Les questions des utilisateurs

Auprès des entités concernées, la mise en œuvre de ce référentiel soulève de réelles questions logistiques : les grands groupes internationaux peuvent avoir à gérer plusieurs milliers de LEI. Par exemple, dans le groupe Société Générale, la démarche a été confiée à un comité de pilotage qui fonctionne en mode projet avec la direction de la conformité. L’idée est d’organiser une cohérence des données communiquées à travers le groupe. Plus largement, la question de la normalisation des données  se pose non seulement à l’échelle du groupe, mais également pour l’ensemble du système LEI.

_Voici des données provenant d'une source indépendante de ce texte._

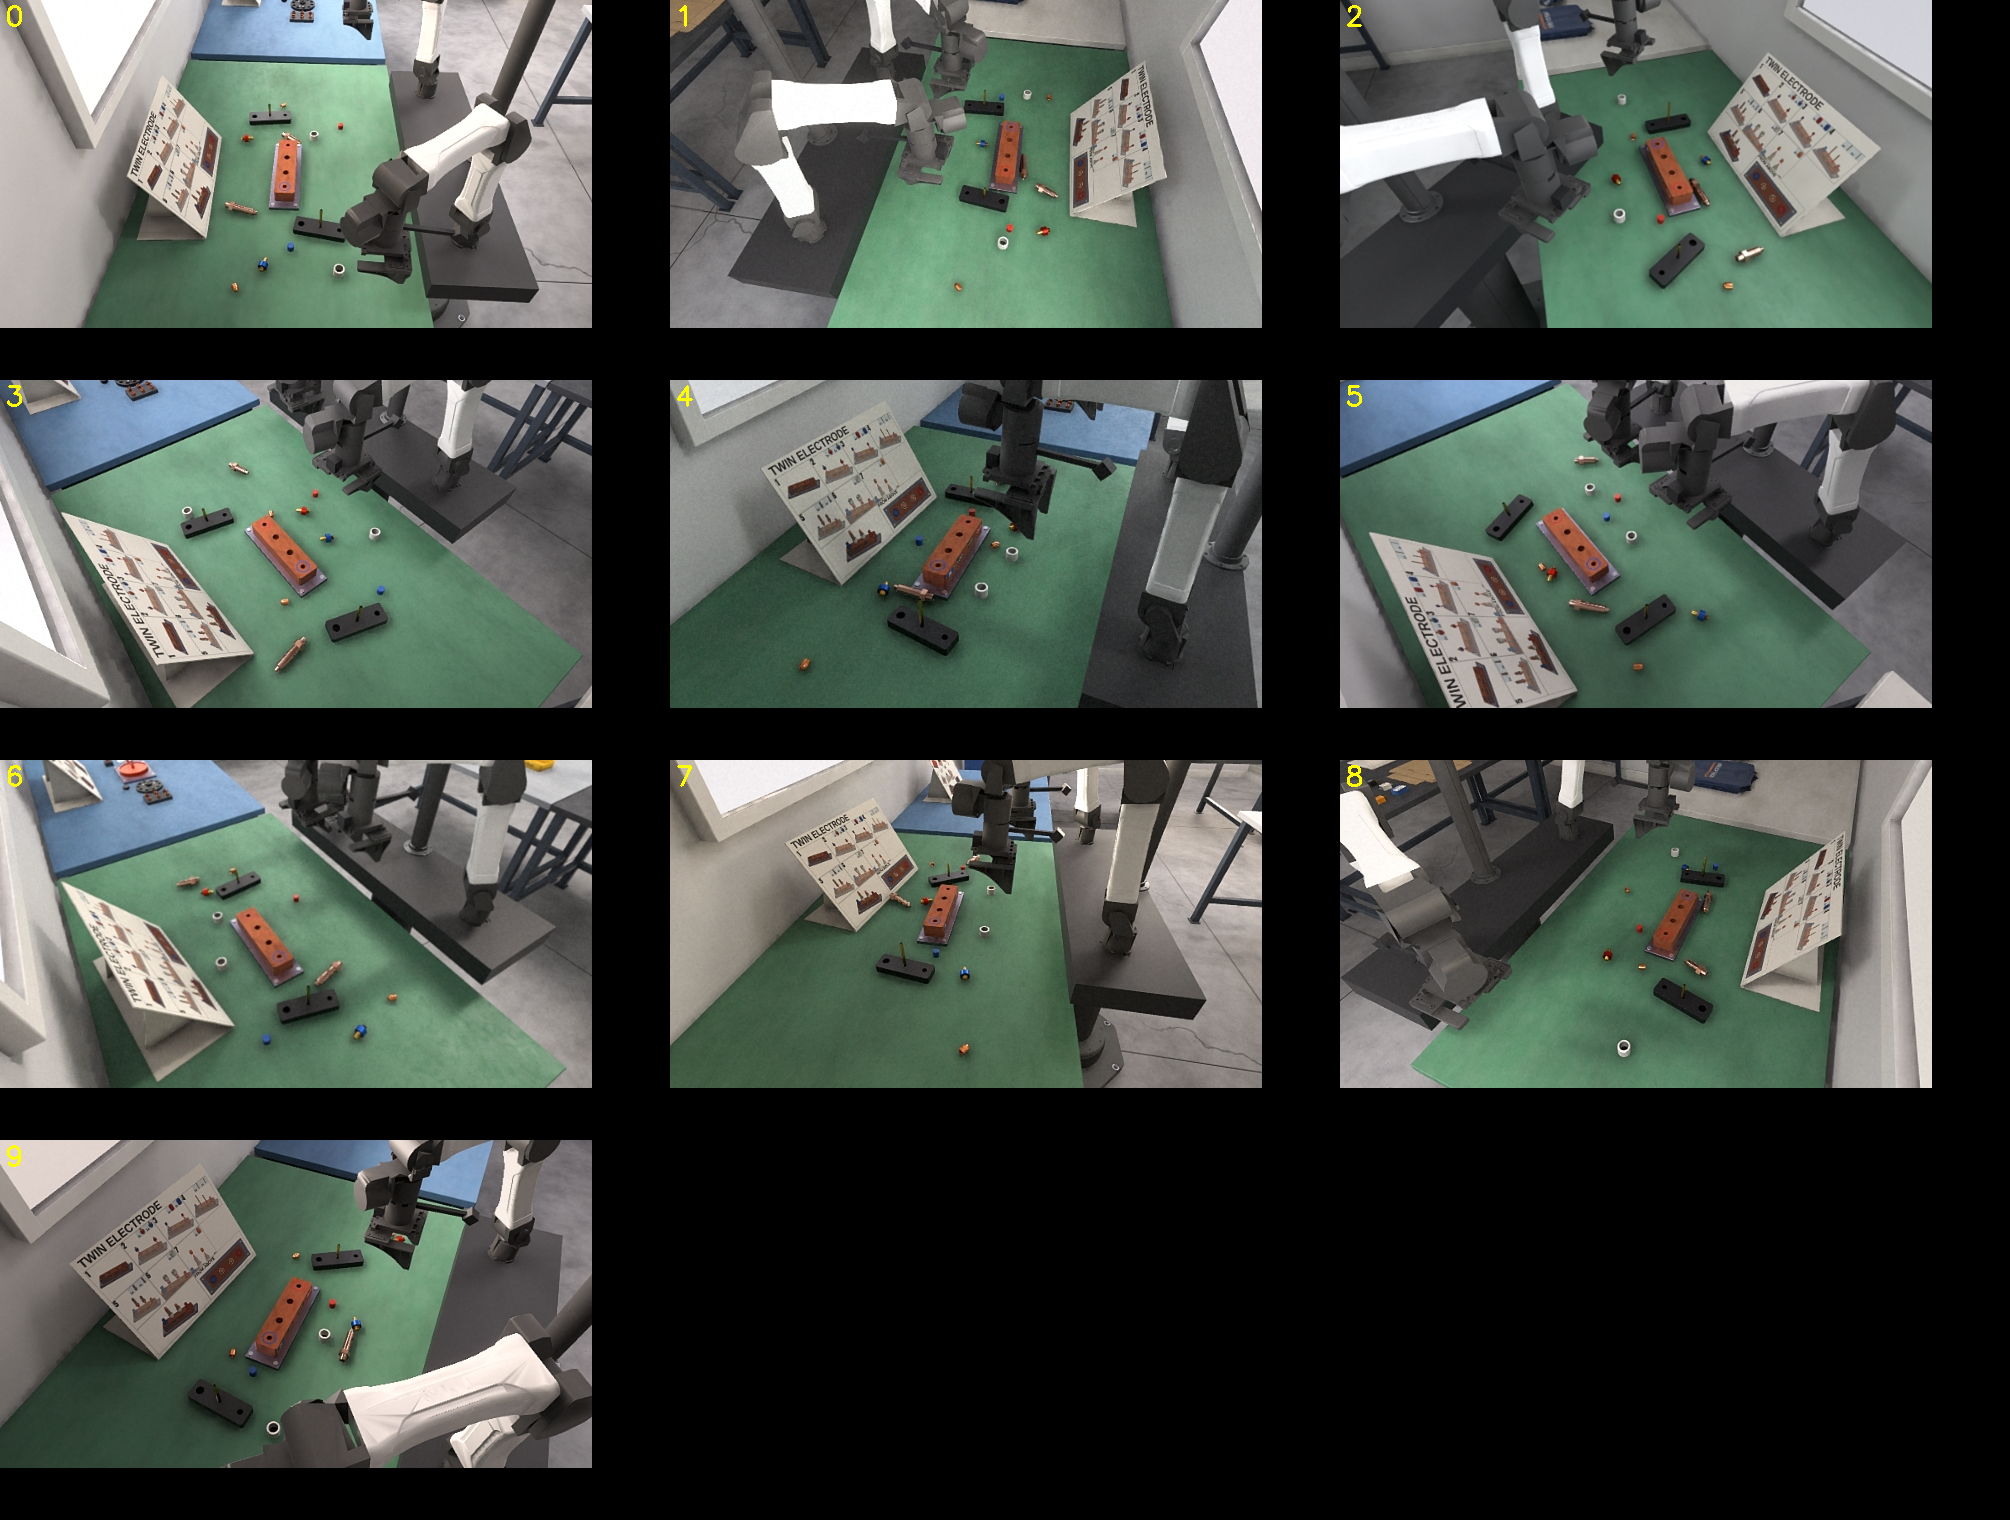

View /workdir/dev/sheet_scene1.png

En outre, les entités concernées soulignent la nécessité de séparer clairement la responsabilité des données, de la propriété du système d’information puisque le processus de la base de données devrait être partagé entre tous les LOU. Enfin, des questions portent également sur les critères de choix qui doivent prévaloir dans le choix du LOU d’enregistrement : une entité de droit français peut-elle s’adresser à un LOU autre que français ? C’est bien sûr théoriquement possible, mais les régulateurs français recommandent fortement de ne pas procéder ainsi…

Exercice grandeur nature

L’utilisation des LEI devrait intervenir à brève échéance, notamment dans les reportings réglementaires du Dodd Frank Act aux États-Unis, mais également des directives européennes EMIR, AIFM ou CRD 4 : de quoi organiser les premiers tests grandeur nature de cette nouvelle nomenclature. Une obligation de l’immatriculation à toute entité faisant l’objet d’une régulation européenne est en projet en cette fin 2013, le premier périmètre impacté devant être celui des établissements de crédits sous l’autorité de l’EBA.

 

[1] Cette base gère les numéros Siren, numéros uniques d’identification des entreprises depuis 1994.